Author:
Abdel-Rahman A-R. A.,Russ Roy,Strickland J. A.,Wooles W. R.
Abstract
In rats anesthetized with α-chloralose, doses of 0.1, 0.5, and 1 g/kg of ethanol produced an upward shift of baroreflex curves constructed by plotting the heart rate response against mean arterial pressure following evoked rises in mean arterial pressures by phenylephrine or angiotensin II. Whereas the upward shift of baroreceptor curves may be related, at least in part, to a higher base-line heart rate after ethanol, the data showed that the 1 g/kg dose of ethanol significantly depressed baroreflex sensitivity, suggesting that higher doses of ethanol impair baroreflex-mediated bradycardia. The phenylephrine, but not the angiotensin II or the nitroprusside, dose–response curves were shifted to the right after ethanol, indicating a decreased pressor responsiveness and suggesting that ethanol may have α-adrenergic blocking activity. This effect was also obtained in conscious rats. That this effect was not influenced by changes in baroreflex sensitivity was supported by the finding that a similar shift of the phenylephrine pressor–response curve was obtained in bilaterally vagotomized and hexamethonium-treated rats.

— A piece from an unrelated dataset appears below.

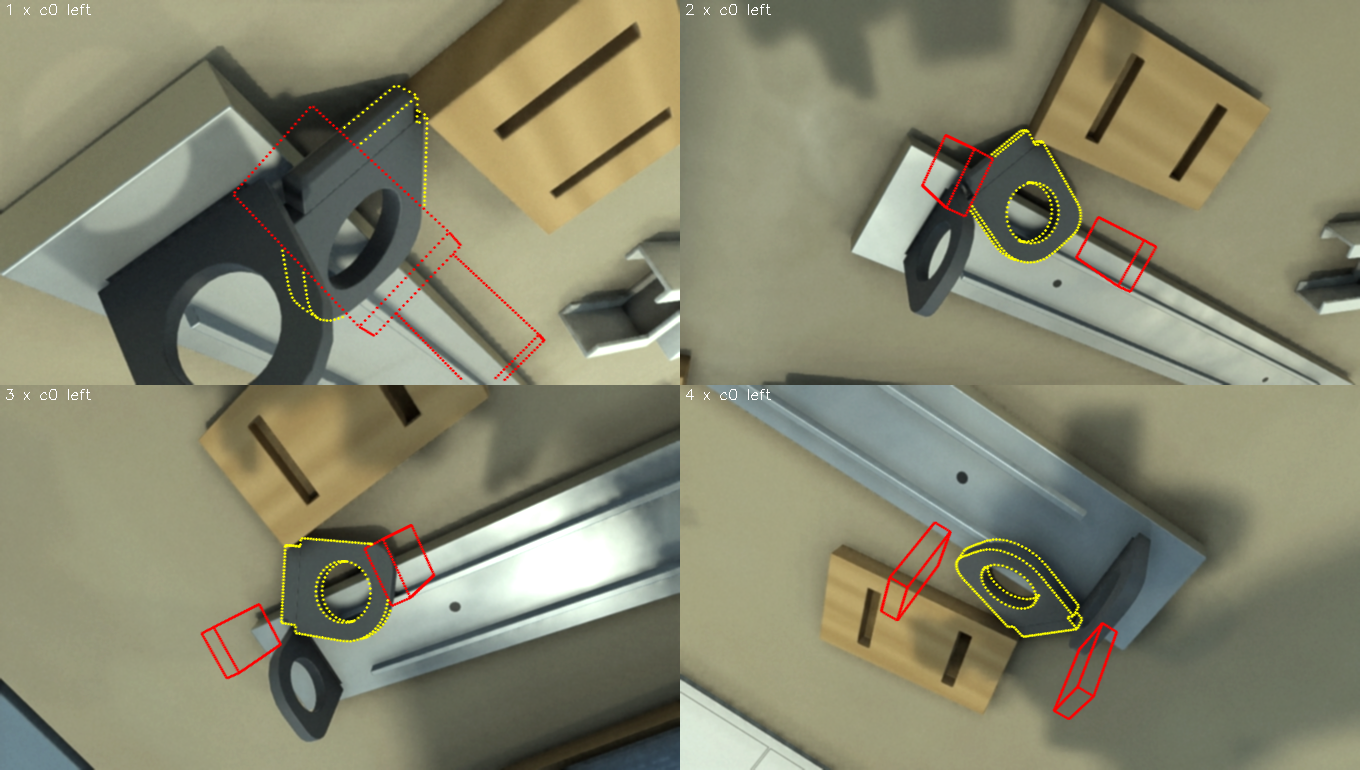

Whether this effect of ethanol on baroreflex control of heart rate was influenced by anesthesia was investigated in conscious rats; the 1 g/kg dose of ethanol that produced the most significant decrease in baroreflex sensitivity was used in these experiments. Ethanol was still able to significantly inhibit baroreflex sensitivity in conscious rats, but the upward shift of the baroreflex curve and the elevated base-line heart rate no longer occurred. On the other hand, none of the three doses of ethanol had any significant effect on baroreflex-mediated tachycardia (in response to nitroprusside-evoked hypotension). The data suggest that high doses of ethanol selectively inhibit baroreflex-mediated bradycardia and that ethanol has an α-blocking-like activity in conscious and anesthetized rats.
Publisher
Canadian Science Publishing
Subject
Physiology (medical),Pharmacology,General Medicine,Physiology
Cited by
43 articles.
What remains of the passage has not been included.